The outcry looked set to grow, however, after Deadspin posted its version of the conversation.
At one point the voice attributed to Stiviano – who is of black and Mexican descent – challenges her interlocutor over the fact most of his players are black.
Denying he is a racist, the male voice replies: “I support them and give them food, and clothes, and cars and houses. Who gives it to them? Does someone else give it to them?”
The man said to be Sterling appears placated by the woman's meeting Matt Kemp, a baseball star, when she says he is of mixed race, “lighter and whiter” than she is.
He then suggests racism against blacks is a global reality and cannot be changed: “It's the world. You go to Israel, the blacks are just treated like dogs.”
Asked if black Jews were apparently worth less than white Jews, the male voice says: “100%, 50, 100%.”
NBA promises investigation
The NBA commissioner, Adam Silver, promised that an “extraordinarily” swift investigation would confirm the authenticity of the recording and that he would interview both Sterling and the woman in the recording.
"We do hope to have this wrapped up in the next few days," he said.
In Malaysia Obama, speaking at a press conference alongside Malaysian prime minister Najib Razak, said vestiges of discrimination endured in the US. “We've made enormous strides, but you're going to continue to see this percolate up every so often,” he said.
The president urged the NBA to “do the right thing”.
Senator Bob Corker, a Republican from Tennessee, echoed the president. “It's just outrageous that in 2014 comments like these are being made,” he said. “The president's remarks were appropriate.”
Even before the Sterling furore, racism had landed back on the political agenda.
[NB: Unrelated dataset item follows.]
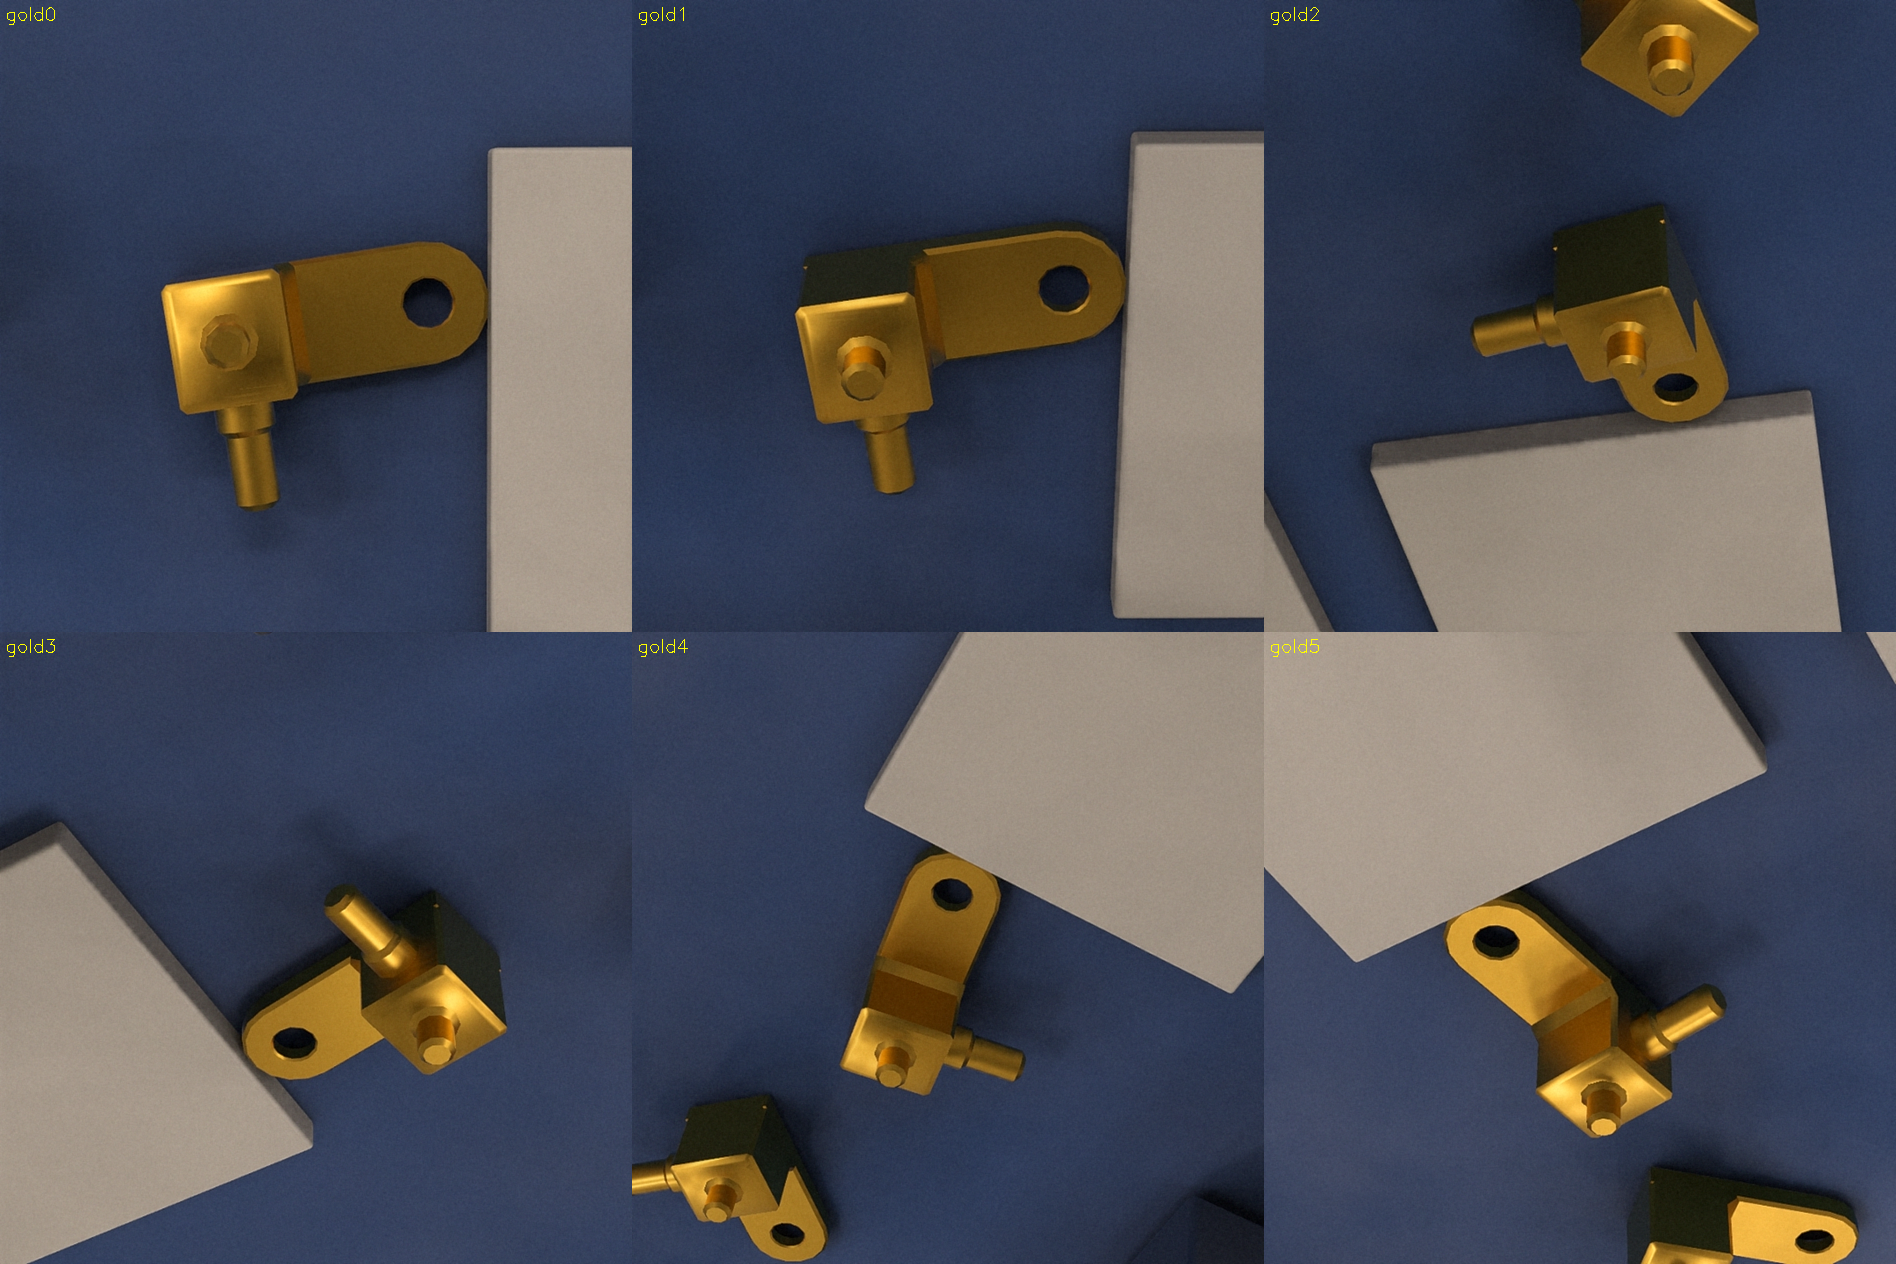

Republicans who had supported Nevada rancher Cliven Bundy in his recent face-off with federal authorities condemned him after he said black people might be “better off as slaves, picking cotton”.
Days earlier, the supreme court upheld a ban on affirmative action policies that favour minority students, a ruling that racial equality campaigners called a significant setback for the civil rights movement.